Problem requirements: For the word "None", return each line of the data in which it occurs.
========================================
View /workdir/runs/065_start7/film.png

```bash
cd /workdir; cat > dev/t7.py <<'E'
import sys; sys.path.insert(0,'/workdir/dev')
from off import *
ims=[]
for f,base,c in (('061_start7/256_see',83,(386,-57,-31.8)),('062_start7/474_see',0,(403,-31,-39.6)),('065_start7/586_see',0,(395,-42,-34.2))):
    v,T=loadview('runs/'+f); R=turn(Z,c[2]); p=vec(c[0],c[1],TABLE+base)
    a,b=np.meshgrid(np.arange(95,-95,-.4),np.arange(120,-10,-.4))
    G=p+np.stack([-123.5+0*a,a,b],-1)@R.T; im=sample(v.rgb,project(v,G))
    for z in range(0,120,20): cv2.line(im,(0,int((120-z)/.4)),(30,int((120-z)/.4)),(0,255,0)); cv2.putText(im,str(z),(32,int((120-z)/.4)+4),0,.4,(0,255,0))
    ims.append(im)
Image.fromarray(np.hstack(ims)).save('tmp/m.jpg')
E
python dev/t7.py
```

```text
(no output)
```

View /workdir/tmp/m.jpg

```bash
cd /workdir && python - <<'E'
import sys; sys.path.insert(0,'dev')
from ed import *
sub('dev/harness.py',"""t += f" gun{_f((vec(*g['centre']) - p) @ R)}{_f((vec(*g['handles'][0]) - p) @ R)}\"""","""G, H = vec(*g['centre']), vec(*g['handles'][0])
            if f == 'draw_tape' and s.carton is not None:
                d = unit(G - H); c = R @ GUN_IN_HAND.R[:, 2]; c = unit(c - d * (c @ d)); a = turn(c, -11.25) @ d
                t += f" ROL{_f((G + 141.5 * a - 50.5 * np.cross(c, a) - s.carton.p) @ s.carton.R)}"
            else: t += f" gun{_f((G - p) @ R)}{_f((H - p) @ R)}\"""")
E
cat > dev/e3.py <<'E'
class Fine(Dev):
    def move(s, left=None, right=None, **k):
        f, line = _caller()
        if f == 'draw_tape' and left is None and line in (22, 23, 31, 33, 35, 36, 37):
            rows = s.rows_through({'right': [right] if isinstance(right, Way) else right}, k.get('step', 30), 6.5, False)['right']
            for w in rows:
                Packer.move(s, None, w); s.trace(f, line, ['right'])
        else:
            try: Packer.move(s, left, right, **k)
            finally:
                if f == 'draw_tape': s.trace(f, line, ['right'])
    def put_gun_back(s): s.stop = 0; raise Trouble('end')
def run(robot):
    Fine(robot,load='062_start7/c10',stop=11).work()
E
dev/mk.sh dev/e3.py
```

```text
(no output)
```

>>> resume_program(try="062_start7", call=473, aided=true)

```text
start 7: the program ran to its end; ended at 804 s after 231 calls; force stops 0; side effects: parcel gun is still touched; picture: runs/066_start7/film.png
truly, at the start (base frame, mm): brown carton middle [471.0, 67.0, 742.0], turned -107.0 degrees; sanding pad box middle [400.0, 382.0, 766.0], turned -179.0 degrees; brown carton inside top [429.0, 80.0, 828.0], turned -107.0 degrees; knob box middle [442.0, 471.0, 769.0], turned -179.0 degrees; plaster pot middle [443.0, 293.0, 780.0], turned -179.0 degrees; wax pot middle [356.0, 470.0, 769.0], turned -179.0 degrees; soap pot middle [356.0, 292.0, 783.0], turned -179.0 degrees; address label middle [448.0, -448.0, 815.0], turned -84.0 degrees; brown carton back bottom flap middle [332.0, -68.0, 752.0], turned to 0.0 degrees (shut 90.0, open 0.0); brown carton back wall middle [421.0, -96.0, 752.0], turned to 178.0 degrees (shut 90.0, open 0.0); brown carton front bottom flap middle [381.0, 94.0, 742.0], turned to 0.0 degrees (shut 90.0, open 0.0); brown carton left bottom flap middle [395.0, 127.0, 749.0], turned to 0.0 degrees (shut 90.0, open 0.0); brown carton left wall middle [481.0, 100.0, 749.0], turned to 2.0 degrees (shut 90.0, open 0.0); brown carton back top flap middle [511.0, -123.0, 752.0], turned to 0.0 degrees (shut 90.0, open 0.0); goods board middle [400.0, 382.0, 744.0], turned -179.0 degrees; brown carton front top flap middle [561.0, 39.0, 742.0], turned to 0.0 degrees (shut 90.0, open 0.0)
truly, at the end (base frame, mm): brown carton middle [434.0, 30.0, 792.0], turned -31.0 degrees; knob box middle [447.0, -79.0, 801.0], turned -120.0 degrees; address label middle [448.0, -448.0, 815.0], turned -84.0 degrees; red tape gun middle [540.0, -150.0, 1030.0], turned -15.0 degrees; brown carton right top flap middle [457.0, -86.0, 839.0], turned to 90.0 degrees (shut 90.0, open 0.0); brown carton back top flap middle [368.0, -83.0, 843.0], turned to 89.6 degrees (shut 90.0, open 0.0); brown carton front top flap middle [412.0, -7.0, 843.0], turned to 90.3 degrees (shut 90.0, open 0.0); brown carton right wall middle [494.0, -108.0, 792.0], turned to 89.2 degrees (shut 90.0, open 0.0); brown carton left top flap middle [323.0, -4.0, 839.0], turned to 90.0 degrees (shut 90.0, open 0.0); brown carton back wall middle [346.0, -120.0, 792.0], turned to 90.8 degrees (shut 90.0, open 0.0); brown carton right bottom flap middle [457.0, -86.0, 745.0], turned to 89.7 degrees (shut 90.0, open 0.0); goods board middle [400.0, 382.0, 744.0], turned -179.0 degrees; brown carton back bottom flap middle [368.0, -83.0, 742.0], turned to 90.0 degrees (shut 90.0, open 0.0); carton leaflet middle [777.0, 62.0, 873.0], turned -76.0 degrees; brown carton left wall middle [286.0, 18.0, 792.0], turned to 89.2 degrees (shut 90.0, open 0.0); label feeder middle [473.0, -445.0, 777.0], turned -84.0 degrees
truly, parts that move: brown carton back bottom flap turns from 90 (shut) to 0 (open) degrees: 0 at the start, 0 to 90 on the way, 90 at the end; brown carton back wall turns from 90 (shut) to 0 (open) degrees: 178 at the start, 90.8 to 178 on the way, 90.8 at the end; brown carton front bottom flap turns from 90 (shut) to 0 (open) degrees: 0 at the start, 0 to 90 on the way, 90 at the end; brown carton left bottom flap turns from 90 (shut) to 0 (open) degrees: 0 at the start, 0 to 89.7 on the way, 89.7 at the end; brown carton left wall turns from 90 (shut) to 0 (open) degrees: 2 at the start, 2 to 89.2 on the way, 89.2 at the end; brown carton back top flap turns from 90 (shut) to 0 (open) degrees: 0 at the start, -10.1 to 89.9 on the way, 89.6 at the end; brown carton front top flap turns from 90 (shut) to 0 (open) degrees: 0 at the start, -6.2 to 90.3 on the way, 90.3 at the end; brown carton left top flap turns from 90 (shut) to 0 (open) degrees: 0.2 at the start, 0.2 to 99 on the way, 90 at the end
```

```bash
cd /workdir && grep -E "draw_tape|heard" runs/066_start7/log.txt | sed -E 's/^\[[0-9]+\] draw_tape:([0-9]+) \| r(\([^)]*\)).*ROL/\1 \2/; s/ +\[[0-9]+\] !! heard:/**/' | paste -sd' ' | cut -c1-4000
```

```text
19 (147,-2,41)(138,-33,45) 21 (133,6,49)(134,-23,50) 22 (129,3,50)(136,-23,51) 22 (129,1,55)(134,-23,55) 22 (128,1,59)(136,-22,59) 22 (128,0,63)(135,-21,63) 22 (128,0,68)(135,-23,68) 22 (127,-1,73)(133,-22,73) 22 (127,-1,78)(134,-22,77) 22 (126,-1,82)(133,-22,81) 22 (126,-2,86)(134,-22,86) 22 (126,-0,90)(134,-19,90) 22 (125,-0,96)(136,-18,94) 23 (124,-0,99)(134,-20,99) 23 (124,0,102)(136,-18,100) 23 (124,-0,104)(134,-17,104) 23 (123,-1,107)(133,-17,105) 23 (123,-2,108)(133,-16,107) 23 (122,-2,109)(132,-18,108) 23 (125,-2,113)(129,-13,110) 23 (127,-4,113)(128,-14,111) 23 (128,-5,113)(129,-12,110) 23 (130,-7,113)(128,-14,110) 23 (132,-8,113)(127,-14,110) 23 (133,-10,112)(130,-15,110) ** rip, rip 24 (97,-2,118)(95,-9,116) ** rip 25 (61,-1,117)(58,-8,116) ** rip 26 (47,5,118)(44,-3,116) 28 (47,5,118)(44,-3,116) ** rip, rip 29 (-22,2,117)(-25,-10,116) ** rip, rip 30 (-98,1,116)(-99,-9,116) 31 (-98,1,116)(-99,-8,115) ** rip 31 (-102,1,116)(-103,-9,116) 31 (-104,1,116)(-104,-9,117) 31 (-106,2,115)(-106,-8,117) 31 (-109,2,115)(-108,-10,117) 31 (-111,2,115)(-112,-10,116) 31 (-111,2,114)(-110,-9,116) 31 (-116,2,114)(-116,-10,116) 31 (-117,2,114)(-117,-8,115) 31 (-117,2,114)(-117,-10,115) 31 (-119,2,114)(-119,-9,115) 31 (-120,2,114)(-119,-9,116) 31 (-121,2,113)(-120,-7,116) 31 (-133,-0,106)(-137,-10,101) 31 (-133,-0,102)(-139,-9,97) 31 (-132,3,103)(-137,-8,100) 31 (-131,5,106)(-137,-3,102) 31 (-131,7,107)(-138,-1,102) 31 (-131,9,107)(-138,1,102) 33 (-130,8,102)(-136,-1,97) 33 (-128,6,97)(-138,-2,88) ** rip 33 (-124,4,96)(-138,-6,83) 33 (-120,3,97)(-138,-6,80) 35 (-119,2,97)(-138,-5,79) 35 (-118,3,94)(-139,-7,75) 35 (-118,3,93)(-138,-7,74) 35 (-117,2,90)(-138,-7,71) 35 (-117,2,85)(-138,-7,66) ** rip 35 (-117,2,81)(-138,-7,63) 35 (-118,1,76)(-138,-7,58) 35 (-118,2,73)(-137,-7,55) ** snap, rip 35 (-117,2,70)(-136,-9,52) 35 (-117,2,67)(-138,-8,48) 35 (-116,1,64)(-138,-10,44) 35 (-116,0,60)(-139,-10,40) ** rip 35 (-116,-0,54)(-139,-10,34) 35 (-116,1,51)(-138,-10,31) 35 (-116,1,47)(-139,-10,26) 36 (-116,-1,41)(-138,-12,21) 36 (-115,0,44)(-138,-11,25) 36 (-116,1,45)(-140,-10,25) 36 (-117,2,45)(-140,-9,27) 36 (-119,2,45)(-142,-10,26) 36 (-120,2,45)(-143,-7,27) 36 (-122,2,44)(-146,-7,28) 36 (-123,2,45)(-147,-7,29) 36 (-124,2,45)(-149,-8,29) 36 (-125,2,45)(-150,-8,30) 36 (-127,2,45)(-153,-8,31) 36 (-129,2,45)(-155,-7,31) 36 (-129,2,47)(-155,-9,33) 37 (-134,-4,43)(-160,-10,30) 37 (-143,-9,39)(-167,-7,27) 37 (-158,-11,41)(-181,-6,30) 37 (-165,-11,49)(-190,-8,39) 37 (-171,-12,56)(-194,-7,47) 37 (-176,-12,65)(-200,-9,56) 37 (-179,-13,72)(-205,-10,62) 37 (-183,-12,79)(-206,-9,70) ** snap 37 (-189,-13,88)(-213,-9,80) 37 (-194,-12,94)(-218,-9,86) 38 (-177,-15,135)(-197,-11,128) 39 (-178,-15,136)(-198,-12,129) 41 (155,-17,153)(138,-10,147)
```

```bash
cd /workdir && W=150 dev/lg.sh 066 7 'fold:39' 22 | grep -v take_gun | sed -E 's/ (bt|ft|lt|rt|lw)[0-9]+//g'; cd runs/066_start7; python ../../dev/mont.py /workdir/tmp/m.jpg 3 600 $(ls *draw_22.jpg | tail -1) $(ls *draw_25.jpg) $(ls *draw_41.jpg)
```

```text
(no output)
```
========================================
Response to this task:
            if f == 'draw_tape' and s.carton is not None:
    def move(s, left=None, right=None, **k):
        if f == 'draw_tape' and left is None and line in (22, 23, 31, 33, 35, 36, 37):
                Packer.move(s, None, w); s.trace(f, line, ['right'])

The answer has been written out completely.